A noção de que estamos a viver “acima das nossas possibilidades” passou a ser o slogan ideológico incessantemente martelado com vista a sossegar consciências e aquietar os espíritos. Para sustentar o verdadeiramente insustentável, o pensamento dominante pretende mesmo convencer-nos que a saída para esta situação passa obrigatoriamente pelos sacrifícios daqueles que já vivem mal. Ou então colocar-nos numa absurda ordenação da desgraça – e numa inconcebível chantagem – em que aqueles que ainda têm alguma coisa devem estar gratos por isso, em que qualquer direito é visto como um privilégio, em que a fatalidade do desemprego faz dos empregados (em qualquer situação e a qualquer preço) os seres mais felizes à face da Terra.
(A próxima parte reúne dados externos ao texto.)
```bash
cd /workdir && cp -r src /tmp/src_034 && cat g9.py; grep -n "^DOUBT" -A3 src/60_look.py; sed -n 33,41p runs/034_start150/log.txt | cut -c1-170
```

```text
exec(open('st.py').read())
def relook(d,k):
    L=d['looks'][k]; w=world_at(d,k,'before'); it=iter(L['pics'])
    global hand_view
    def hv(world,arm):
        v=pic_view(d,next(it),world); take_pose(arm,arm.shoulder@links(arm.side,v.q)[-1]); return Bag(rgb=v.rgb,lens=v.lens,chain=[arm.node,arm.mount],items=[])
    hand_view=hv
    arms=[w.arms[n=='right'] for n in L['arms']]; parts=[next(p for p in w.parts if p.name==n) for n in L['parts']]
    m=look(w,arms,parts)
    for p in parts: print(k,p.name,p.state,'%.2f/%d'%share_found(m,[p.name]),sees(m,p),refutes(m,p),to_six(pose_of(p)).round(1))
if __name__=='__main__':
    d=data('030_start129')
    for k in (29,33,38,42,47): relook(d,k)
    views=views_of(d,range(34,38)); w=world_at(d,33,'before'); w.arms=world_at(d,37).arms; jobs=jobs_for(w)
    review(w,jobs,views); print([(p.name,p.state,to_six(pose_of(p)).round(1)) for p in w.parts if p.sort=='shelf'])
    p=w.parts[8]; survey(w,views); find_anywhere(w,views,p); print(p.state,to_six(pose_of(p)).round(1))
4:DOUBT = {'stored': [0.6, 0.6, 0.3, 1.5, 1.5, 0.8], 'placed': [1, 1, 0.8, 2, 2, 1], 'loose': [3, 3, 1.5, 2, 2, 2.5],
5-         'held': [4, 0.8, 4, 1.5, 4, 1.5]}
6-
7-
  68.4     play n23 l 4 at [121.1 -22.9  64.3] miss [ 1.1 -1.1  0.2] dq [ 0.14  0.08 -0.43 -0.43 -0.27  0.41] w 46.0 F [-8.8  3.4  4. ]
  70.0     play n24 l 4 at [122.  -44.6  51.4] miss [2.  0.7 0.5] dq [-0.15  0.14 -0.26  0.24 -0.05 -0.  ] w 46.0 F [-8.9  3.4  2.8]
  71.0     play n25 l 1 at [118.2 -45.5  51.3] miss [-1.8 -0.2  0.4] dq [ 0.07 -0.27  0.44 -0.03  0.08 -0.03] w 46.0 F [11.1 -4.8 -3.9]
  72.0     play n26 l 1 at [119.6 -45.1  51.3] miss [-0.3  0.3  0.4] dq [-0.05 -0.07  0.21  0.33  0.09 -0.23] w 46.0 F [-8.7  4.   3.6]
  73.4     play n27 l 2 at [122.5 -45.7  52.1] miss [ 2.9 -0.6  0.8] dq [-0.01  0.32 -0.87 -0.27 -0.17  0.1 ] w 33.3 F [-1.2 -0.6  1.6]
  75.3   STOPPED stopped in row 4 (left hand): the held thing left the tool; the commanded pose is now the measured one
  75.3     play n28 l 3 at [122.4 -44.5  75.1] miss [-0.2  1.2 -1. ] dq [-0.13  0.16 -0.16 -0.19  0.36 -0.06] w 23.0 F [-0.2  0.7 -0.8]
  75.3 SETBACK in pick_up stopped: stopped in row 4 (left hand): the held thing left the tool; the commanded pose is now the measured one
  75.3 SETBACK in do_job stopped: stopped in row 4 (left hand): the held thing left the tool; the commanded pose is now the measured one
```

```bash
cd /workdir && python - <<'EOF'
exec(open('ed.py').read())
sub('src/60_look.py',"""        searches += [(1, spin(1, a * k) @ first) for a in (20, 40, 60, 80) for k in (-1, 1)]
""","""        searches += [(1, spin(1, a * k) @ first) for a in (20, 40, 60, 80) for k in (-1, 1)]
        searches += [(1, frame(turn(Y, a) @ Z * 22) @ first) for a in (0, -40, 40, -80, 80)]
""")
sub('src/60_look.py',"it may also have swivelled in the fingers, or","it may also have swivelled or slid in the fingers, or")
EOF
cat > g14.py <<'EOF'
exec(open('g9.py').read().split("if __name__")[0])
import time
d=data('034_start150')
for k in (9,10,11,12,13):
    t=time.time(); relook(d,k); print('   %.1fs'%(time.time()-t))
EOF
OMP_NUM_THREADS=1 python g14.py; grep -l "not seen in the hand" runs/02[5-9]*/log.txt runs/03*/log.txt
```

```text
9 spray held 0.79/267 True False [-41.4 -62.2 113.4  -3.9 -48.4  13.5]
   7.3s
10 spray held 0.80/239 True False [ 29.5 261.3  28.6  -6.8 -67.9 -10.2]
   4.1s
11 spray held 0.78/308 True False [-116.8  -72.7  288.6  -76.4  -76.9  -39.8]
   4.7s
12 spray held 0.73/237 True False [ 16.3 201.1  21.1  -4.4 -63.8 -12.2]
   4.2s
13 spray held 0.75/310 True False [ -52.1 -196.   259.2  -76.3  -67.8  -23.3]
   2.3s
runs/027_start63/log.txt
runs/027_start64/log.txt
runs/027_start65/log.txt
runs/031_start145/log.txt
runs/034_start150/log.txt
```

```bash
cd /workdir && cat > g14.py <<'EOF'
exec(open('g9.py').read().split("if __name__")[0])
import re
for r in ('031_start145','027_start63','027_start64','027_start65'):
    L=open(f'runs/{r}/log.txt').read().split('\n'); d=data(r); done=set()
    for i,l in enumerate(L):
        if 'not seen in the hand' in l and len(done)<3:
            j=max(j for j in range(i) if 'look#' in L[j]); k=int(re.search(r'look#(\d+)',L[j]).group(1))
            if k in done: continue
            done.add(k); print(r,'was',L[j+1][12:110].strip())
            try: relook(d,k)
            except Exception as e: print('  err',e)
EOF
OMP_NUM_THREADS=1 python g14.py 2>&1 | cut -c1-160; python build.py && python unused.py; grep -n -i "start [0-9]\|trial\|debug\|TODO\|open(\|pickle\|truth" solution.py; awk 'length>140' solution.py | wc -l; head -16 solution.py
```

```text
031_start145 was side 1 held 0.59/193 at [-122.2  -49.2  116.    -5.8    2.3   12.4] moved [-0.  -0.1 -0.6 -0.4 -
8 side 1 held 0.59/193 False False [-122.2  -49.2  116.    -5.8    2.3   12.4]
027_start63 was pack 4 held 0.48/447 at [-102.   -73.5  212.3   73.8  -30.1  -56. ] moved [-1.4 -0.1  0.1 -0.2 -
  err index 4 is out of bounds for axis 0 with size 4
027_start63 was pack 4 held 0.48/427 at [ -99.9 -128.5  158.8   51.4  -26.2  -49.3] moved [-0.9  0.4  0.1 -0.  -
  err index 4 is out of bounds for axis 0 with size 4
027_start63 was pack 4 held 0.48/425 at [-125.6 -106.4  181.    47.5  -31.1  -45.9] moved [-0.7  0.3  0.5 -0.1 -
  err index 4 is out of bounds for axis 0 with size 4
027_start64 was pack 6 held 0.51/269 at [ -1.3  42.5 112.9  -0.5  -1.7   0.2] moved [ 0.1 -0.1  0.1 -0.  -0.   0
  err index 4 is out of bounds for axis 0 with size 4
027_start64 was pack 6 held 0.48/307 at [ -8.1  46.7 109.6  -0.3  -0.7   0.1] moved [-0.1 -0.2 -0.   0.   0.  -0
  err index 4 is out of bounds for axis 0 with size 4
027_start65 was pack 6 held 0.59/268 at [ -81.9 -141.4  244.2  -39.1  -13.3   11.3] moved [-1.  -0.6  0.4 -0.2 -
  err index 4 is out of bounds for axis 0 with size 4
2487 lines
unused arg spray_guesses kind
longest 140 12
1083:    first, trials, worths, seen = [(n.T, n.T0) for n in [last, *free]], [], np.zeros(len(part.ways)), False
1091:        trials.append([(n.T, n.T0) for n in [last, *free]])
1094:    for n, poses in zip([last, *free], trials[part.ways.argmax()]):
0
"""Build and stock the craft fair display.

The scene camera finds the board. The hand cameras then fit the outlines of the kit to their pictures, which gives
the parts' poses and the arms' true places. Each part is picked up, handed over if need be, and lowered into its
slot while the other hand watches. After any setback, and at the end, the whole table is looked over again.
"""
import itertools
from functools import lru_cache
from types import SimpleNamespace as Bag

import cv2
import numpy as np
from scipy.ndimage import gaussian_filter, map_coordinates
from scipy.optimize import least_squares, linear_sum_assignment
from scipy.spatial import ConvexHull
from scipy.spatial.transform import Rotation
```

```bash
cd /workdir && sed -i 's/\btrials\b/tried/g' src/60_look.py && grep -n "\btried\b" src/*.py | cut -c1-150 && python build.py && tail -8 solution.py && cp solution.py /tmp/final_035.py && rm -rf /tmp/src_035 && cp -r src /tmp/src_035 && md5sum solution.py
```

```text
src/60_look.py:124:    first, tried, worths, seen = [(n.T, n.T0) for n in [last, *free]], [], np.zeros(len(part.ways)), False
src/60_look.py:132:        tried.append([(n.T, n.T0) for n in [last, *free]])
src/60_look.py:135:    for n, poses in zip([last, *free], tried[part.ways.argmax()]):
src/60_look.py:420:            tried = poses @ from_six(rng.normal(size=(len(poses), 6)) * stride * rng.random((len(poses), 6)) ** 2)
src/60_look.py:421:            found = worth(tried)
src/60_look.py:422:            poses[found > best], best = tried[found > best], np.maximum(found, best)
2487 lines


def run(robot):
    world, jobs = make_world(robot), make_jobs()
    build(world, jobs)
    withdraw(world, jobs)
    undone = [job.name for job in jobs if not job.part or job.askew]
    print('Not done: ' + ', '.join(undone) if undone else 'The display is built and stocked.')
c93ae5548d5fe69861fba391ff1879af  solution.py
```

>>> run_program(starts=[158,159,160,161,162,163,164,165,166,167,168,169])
A abdicação de todas as conquistas sociais da modernidade passa a ser a condição salvífica do próprio Homem, tudo em nome da manutenção da ordem capitalista neoliberal (num processo que o Le Monde Diplomatique de Junho intitula “da orgia especulativa à austeridade selectiva”). Mas em nome de quem, ou melhor, de quê, se pode aceitar esta verdadeira regressão civilizacional?


Claro que esta inevitabilidade escatológica esconde um facto essencial; o de que o difícil não é ultrapassar a crise, mas manter o actual sistema. Com efeito, o capitalismo já não consegue responder às expectativas que criou, nem satisfazer os mínimos de coesão social que ajudou a promover. É isso que diferencia esta crise das crises precedentes. Sabe-se que, havendo vontade política para o efeito, a taxação significativa da actividade bancária e das operações financeiras (responsáveis, em grande medida, pelo que está a acontecer), ou mais prosaicamente uma real moralização dos lucros obscenos auferidos pelos grandes potentados económicos, bem como o fim dos subsídios estatais de que todos eles beneficiaram, bastavam para equilibrar as contas públicas dos diversos países. Não é isso que verdadeiramente está em causa. Afinal, como bem sublinha Boaventura de Sousa Santos, “se a FAO calcula que 30 mil milhões de dólares seriam suficientes para resolver o problema da fome no mundo e os governos insistem em dizer que não há dinheiro para isso, como se explica que, de repente, tenham surgido 900 mil milhões para salvar o sistema financeiro europeu?” (Visão, 3/6/10). O problema não está aí, mas sim na possibilidade de encarar seriamente uma distribuição mais equitativa dos recursos existentes. Trata-se antes de continuarmos com afinco em busca do que alguns autores designam por “projecto político da humanidade”, que permita combinar a eficiência económica e a justiça social, isto é, a possibilidade de proporcionar a todos os viventes as mesmas oportunidades e de garantir uma existência digna para as gerações presentes e futuras. Há que ter a ousadia de experimentar outras formas de ordenação social mais justas e igualitárias.


Por isso esta é uma crise diferente. Em todo o caso não é seguramente apenas mais uma crise do capitalismo.